A questão de quando usar e quando não usar tem resposta mais clara do que o debate nas academias sugere. Para qualquer sparring com contato real, o protetor pertence. Para trabalho solo em saco, drills técnicos sem parceiro ou shadow leve, não pertence: limita visão, adiciona calor e coloca peso em movimento que muda a mecânica do soco de formas que não transferem para o sparring. A separação não é nível de treino, é tipo de trabalho. Atletas avançados que treinam sem protetor geralmente estão se referindo ao saco, não ao sparring com parceiro. A confusão entre os dois contextos é a raiz de boa parte do debate nas academias brasileiras.
O mercado brasileiro tem preferência clara por face aberta, e não é estética. Quem já treinou clinch com seriedade entende por quê: a guarda alta do muay thai, com os braços elevados e o parceiro a menos de um metro, exige visão lateral para ler joelhos, cotovelos e tentativas de escape. Protetores de face completa com copas de bochecha altas bloqueiam exatamente essa percepção periférica. Para quem está nos primeiros meses de sparring, face completa oferece mais tranquilidade diante do contato facial. Para quem já trabalha clinch com intenção, face aberta melhora a leitura da situação sem sacrificar proteção nas zonas de maior impacto.
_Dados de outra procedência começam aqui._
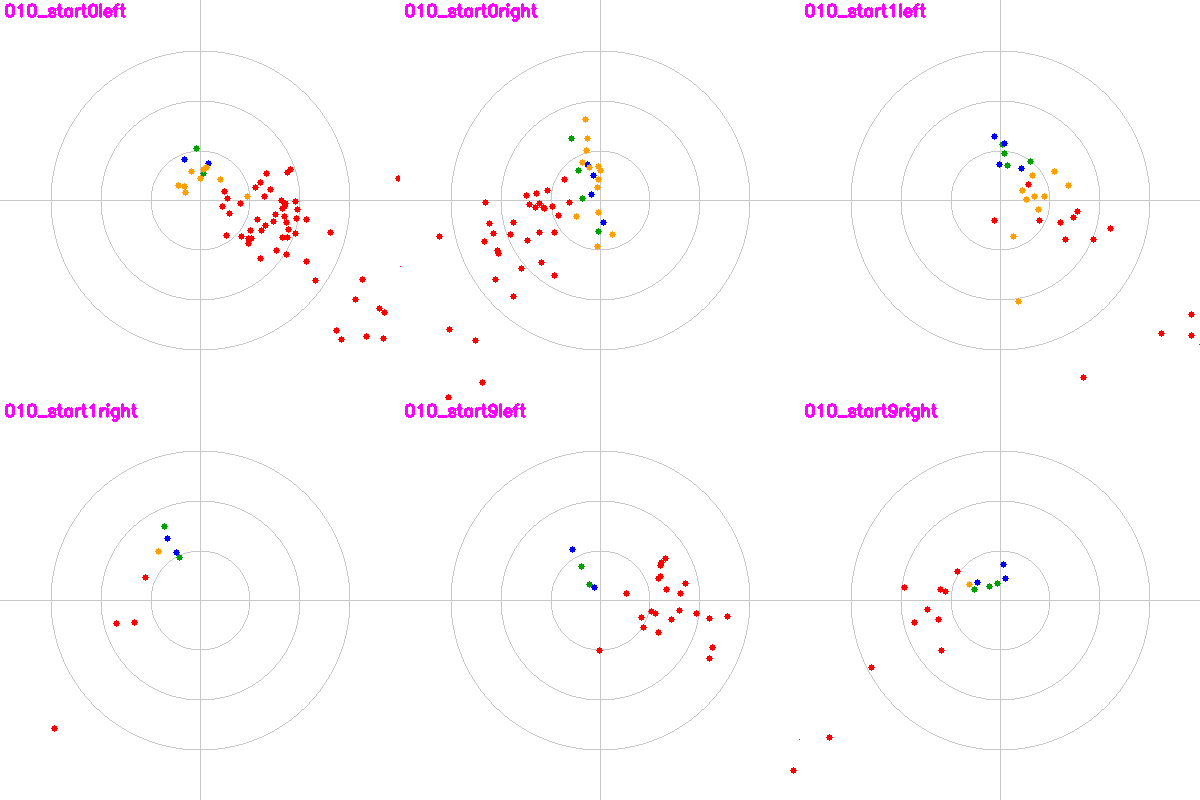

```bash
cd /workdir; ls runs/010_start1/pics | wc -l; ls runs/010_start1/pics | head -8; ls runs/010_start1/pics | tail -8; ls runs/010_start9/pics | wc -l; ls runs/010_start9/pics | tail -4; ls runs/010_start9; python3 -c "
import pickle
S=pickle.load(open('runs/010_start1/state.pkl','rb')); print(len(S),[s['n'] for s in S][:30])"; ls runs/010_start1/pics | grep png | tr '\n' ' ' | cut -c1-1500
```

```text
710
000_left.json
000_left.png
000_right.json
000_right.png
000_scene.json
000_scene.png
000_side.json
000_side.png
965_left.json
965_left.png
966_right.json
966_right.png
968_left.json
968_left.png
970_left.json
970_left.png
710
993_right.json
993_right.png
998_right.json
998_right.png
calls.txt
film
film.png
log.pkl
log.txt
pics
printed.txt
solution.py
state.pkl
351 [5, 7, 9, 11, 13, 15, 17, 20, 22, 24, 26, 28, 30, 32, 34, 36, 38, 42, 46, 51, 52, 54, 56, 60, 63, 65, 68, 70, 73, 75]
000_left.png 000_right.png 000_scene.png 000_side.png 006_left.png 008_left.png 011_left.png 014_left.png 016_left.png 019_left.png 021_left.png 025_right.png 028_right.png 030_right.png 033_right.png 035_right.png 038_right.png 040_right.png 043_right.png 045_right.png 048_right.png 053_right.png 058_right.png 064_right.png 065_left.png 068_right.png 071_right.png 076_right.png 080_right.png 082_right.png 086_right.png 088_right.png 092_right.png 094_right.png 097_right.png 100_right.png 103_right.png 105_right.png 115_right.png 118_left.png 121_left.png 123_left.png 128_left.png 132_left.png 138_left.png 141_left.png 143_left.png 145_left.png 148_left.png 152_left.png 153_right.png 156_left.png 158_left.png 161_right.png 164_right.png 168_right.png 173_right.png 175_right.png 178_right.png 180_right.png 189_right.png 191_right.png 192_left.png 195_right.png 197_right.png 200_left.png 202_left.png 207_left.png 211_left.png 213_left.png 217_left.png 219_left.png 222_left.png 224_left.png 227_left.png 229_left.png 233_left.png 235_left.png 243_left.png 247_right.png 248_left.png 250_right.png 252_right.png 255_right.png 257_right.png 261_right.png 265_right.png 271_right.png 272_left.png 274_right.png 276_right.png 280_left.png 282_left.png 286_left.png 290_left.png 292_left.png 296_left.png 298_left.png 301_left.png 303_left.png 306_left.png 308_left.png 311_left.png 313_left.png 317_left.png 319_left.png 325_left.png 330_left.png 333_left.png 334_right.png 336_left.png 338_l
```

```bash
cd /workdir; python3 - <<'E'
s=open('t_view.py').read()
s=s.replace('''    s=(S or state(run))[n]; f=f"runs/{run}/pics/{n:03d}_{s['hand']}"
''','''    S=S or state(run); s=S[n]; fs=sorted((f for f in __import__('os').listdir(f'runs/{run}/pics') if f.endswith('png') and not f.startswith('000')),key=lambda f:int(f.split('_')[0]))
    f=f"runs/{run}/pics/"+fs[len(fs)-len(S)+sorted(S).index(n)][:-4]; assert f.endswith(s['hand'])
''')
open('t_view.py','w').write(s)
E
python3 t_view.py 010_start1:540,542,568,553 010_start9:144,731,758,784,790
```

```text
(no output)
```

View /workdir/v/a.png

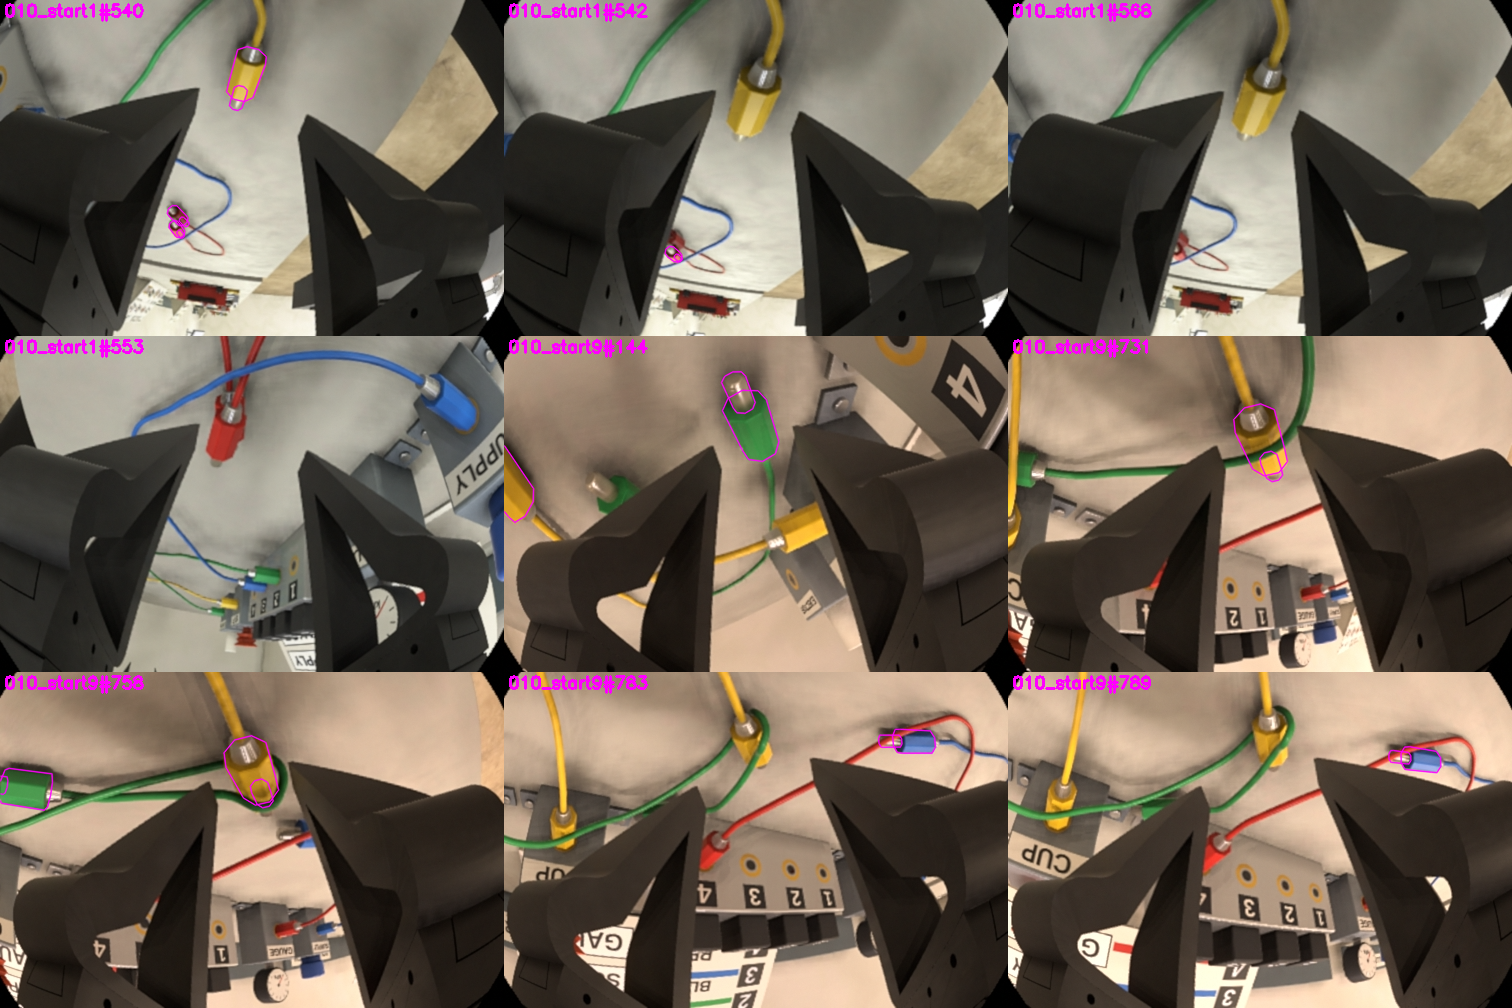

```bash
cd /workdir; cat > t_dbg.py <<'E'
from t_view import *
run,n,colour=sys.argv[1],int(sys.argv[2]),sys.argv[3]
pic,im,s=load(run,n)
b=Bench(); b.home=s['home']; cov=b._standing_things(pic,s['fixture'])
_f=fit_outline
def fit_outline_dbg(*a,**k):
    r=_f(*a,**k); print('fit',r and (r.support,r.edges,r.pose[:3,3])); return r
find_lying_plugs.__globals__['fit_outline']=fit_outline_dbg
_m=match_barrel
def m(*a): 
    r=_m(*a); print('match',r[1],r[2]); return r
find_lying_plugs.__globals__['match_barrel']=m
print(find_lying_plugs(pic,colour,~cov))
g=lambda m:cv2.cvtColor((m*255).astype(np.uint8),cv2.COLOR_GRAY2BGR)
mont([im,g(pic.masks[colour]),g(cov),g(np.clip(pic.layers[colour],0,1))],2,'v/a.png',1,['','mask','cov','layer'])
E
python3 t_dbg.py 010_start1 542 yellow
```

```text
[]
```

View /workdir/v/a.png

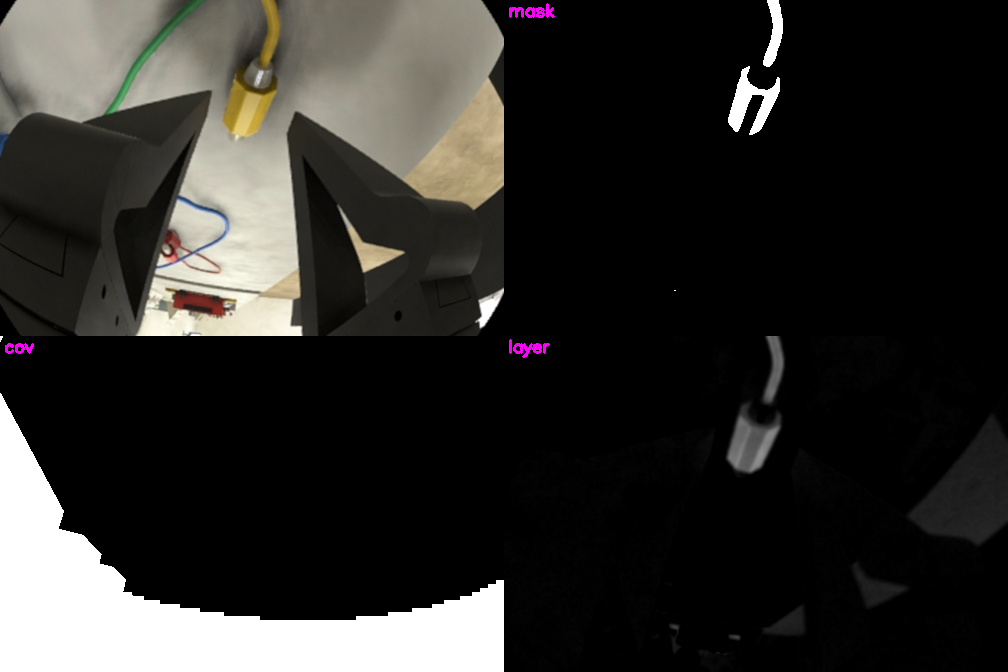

A proteção nasal é o argumento mais direto para a barra nasal em academias brasileiras. O nariz é o ponto mais vulnerável da face e fratura nasal por um direto mal bloqueado é mais comum do que a maioria dos atletas supõe antes de acontecer com eles. A barra nasal reduz o campo visual frontal, mas absorve o contato de um soco que acerta o nariz de ângulo errado. Para atletas com fratura nasal anterior, é proteção necessária. Para quem não tem histórico de lesão, a decisão depende mais da intensidade e do nível do sparring do que de uma regra geral.
O erro de tamanho mais comum no Brasil: comprar pelo perímetro da cabeça e ignorar a profundidade. Protetor de tamanho certo em perímetro mas raso em profundidade sobe na cabeça com o primeiro contato de clinch, movendo o acolchoamento da fronte para perto dos olhos e deixando as bochechas sem a cobertura que deveriam ter. Marcas tailandesas em particular têm corte mais raso que as europeias no mesmo tamanho indicado. Verificar as medidas em centímetros do fabricante é mais confiável do que depender de P/M/G/GG sozinho.
O clima brasileiro intensifica a relevância do cuidado com o material. Em cidades como São Paulo, Rio, Salvador ou Fortaleza no verão, um protetor que entra molhado de suor no bolso sem secar deteriora mais rápido. Couro sintético resiste melhor ao ciclo diário de suor e calor sem cuidado especial. Couro genuíno dura mais com manutenção adequada, mas em um ambiente de treino onde a careta sai úmida direto para a bolsa, requer condicionador regular para não rachar. Limpar o interior depois de cada sessão prolonga a vida útil do acolchoamento e é questão de higiene com quem divide o vestiário.
A diferença entre protetor de entrada e protetor de treino real está na densidade do foam. Foam macio absorve bem o primeiro impacto isolado. Sob contato repetido ao longo de múltiplas rounds, comprime e para de funcionar como proteção. Na quinta round de sparring pesado, um protetor de foam básico já não absorve no mesmo nível que no início. Foam de maior densidade ou multicamadas mantém sua forma durante a sessão inteira. Quem treina três ou mais vezes por semana sente essa diferença antes de entender de onde ela vem.
O fechamento importa mais no muay thai do que em outras artes. Velcro é prático para sessões rápidas. Para clinch intenso, onde o parceiro controla a cabeça e há pressão regular na parte de trás do protetor, o velcro cede progressivamente e o protetor rotaciona levemente. Cadarço distribui a tensão de forma uniforme e não cede sob esse tipo de contato. No dia a dia, a maioria dos professores que trabalham clinch de verdade prefere cadarço para sparring duro, mesmo reconhecendo que velcro é mais cômodo no restante do treino.